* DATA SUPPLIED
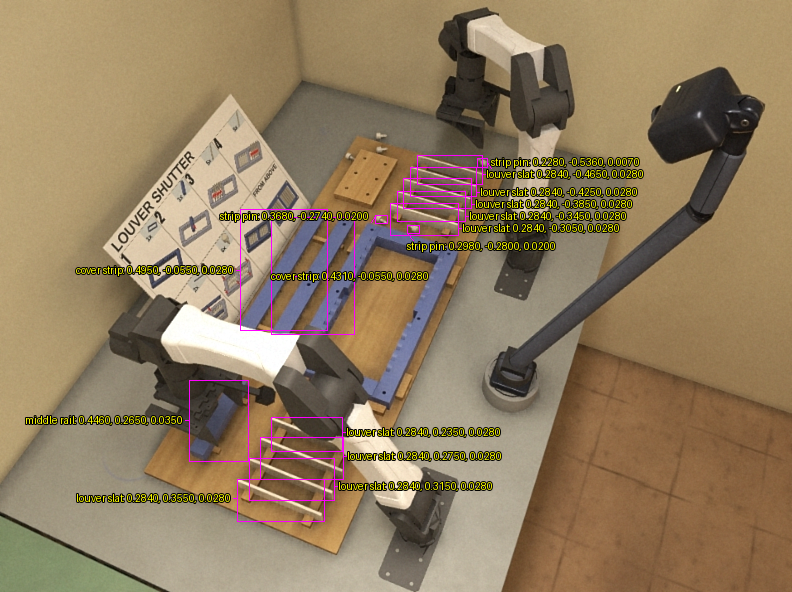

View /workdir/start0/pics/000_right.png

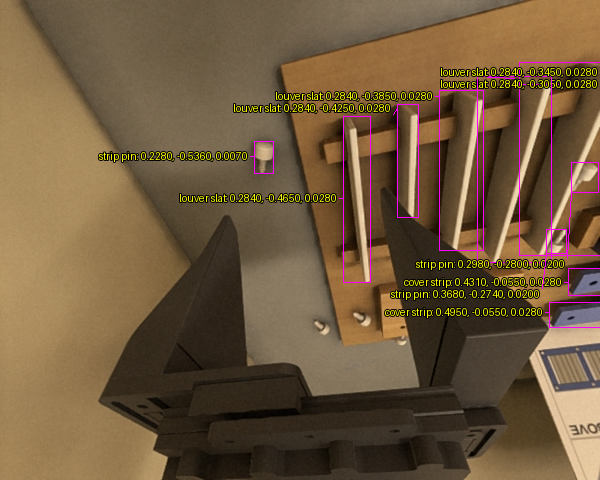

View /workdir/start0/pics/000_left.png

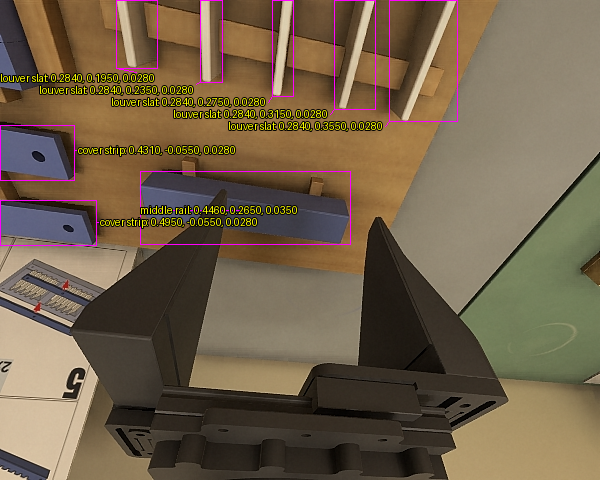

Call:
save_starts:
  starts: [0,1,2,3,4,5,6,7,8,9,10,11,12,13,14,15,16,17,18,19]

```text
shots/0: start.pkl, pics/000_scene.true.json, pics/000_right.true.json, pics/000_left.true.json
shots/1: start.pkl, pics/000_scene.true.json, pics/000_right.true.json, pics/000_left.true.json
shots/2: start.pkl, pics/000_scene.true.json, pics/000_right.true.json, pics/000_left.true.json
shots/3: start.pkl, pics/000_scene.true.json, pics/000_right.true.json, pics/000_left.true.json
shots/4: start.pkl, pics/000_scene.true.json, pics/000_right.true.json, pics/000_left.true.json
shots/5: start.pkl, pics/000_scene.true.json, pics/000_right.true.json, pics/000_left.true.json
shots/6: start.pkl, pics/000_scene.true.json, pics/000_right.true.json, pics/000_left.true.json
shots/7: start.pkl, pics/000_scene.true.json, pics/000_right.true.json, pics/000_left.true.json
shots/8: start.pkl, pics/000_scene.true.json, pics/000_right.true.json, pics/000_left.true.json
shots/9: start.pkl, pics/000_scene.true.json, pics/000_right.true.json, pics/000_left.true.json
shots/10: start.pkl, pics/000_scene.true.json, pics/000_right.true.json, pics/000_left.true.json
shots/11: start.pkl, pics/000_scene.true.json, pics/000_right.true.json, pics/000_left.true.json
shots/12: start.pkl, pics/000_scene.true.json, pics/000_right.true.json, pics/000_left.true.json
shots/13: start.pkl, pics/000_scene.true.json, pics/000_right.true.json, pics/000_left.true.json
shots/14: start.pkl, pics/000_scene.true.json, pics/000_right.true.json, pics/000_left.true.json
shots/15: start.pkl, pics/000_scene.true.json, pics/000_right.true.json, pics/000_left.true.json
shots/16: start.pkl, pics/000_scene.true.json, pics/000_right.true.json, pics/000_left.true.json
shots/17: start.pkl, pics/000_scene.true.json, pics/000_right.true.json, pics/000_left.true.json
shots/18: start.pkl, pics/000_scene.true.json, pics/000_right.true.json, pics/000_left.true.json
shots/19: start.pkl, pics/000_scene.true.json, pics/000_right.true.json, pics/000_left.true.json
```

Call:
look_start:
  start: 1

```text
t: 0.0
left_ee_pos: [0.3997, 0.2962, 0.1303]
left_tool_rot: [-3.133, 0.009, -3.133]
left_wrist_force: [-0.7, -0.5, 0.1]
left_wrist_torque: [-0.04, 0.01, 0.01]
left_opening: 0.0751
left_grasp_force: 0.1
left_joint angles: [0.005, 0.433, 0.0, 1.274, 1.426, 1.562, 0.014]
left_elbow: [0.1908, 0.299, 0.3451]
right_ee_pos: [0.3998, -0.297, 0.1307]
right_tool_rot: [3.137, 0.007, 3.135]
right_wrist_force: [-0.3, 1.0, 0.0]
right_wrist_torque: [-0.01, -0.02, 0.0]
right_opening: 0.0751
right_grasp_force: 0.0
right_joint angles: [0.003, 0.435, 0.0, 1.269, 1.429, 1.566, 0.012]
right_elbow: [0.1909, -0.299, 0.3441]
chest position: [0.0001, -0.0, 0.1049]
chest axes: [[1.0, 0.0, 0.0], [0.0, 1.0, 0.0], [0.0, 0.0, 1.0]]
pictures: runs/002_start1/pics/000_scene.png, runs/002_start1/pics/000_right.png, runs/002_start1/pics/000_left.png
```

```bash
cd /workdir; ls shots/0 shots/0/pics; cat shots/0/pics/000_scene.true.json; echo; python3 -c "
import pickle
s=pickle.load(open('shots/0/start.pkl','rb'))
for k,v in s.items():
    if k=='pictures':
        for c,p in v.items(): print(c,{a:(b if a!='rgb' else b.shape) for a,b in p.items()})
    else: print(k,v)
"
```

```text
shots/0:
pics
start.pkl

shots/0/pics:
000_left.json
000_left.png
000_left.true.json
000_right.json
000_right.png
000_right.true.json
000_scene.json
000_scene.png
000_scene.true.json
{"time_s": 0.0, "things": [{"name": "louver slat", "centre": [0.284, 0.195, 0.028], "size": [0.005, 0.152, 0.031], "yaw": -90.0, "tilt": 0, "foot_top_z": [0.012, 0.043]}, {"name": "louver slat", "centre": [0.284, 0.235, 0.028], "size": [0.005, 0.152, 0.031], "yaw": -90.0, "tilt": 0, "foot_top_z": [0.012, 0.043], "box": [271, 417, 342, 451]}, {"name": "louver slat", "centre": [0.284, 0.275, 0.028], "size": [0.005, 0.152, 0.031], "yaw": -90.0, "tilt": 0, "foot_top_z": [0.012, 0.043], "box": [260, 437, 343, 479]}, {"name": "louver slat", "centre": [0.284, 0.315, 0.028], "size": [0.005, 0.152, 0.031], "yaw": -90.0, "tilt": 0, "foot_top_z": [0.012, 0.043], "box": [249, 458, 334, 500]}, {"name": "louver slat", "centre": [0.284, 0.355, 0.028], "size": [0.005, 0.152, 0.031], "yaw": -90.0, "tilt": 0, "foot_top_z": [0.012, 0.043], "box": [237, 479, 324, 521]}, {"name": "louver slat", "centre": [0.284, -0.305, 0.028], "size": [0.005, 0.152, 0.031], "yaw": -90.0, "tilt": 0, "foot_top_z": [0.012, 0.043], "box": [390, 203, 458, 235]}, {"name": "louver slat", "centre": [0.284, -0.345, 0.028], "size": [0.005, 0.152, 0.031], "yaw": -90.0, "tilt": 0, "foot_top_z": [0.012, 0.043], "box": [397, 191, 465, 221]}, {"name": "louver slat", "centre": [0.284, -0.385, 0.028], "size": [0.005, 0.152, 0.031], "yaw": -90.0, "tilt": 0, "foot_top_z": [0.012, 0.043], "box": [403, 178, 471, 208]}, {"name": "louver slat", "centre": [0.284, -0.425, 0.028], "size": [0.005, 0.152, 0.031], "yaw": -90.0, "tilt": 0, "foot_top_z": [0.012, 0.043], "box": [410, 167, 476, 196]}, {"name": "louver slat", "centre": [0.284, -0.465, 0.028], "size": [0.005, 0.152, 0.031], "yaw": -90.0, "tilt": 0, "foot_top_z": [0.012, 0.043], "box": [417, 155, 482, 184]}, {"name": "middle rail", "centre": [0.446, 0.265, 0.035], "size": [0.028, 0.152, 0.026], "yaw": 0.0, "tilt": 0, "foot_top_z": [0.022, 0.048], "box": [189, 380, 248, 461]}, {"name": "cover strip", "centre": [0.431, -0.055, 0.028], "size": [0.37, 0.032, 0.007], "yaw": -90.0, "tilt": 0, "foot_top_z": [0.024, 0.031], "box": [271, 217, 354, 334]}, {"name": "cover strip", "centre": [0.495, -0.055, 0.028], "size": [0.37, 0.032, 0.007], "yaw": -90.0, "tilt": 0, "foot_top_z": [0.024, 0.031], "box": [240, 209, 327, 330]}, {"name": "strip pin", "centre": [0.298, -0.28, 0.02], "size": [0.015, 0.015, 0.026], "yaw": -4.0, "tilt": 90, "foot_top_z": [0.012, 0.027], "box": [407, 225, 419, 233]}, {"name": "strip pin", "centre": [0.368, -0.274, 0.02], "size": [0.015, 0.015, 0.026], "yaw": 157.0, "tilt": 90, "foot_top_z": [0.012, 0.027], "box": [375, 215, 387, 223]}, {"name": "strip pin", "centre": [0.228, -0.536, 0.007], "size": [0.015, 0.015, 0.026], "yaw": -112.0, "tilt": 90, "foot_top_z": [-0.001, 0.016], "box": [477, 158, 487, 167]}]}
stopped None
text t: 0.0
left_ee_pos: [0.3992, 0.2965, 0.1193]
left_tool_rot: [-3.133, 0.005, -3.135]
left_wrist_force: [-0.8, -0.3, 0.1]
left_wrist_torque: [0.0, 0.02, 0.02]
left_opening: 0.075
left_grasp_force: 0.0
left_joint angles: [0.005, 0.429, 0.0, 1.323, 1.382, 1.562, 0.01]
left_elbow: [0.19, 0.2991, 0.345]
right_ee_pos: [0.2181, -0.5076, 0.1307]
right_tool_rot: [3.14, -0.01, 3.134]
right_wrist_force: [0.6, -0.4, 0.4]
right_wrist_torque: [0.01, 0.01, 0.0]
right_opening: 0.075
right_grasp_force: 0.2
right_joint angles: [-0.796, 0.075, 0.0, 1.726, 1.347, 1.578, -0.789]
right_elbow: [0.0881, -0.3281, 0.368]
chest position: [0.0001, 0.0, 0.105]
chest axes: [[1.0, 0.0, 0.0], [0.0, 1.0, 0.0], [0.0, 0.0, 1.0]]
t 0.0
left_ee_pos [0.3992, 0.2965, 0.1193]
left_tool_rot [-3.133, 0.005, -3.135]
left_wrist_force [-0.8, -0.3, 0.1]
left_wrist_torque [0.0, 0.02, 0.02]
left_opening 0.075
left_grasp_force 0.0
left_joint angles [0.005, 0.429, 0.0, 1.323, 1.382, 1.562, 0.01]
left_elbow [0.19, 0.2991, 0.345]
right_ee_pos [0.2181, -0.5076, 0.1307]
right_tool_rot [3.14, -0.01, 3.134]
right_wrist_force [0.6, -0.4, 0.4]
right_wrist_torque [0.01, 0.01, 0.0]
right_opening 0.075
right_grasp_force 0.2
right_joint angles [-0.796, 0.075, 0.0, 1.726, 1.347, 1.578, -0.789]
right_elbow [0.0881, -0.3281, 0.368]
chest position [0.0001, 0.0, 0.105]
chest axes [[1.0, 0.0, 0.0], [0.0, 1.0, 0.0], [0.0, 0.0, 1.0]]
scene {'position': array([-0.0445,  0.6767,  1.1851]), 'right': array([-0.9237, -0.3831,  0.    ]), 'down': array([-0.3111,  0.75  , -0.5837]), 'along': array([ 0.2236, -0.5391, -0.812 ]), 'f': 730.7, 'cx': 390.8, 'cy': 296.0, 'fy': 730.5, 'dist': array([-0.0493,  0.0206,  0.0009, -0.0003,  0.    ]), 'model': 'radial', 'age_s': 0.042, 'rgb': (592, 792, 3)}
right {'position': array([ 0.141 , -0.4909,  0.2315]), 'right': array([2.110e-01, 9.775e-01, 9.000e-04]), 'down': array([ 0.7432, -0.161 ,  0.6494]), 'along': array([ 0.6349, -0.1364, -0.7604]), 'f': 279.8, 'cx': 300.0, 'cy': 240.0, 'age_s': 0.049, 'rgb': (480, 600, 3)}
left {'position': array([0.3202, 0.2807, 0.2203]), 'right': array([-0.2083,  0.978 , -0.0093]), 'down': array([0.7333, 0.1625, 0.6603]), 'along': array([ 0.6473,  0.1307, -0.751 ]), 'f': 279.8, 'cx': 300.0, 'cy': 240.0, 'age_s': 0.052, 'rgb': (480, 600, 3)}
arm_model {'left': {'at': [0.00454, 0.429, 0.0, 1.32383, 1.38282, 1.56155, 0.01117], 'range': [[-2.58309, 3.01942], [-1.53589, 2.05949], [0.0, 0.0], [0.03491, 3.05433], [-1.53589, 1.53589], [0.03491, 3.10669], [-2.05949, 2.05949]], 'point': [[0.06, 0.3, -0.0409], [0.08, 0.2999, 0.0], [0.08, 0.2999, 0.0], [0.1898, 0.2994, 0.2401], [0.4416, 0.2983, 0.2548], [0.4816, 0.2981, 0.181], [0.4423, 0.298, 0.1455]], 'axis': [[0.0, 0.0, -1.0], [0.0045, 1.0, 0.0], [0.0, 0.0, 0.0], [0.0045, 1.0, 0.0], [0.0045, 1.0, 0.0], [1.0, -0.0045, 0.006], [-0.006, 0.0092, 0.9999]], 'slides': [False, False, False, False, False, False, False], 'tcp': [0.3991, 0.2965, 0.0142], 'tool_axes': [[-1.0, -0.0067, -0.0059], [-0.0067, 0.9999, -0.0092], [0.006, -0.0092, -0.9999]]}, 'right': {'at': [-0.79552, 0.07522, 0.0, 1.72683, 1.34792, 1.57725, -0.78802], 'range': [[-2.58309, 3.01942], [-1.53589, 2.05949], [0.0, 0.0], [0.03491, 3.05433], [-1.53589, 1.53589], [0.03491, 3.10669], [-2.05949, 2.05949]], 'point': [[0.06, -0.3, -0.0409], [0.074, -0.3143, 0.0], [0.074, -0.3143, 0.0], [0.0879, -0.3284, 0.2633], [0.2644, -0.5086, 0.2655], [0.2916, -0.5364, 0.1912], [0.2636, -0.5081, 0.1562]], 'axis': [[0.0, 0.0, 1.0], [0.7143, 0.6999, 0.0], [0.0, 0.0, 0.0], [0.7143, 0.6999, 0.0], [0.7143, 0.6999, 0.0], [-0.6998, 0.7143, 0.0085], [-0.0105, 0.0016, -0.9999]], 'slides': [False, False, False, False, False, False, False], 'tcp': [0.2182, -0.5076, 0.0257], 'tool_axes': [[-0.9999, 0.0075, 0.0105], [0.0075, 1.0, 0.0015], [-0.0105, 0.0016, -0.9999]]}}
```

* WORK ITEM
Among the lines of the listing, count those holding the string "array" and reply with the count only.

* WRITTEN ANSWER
3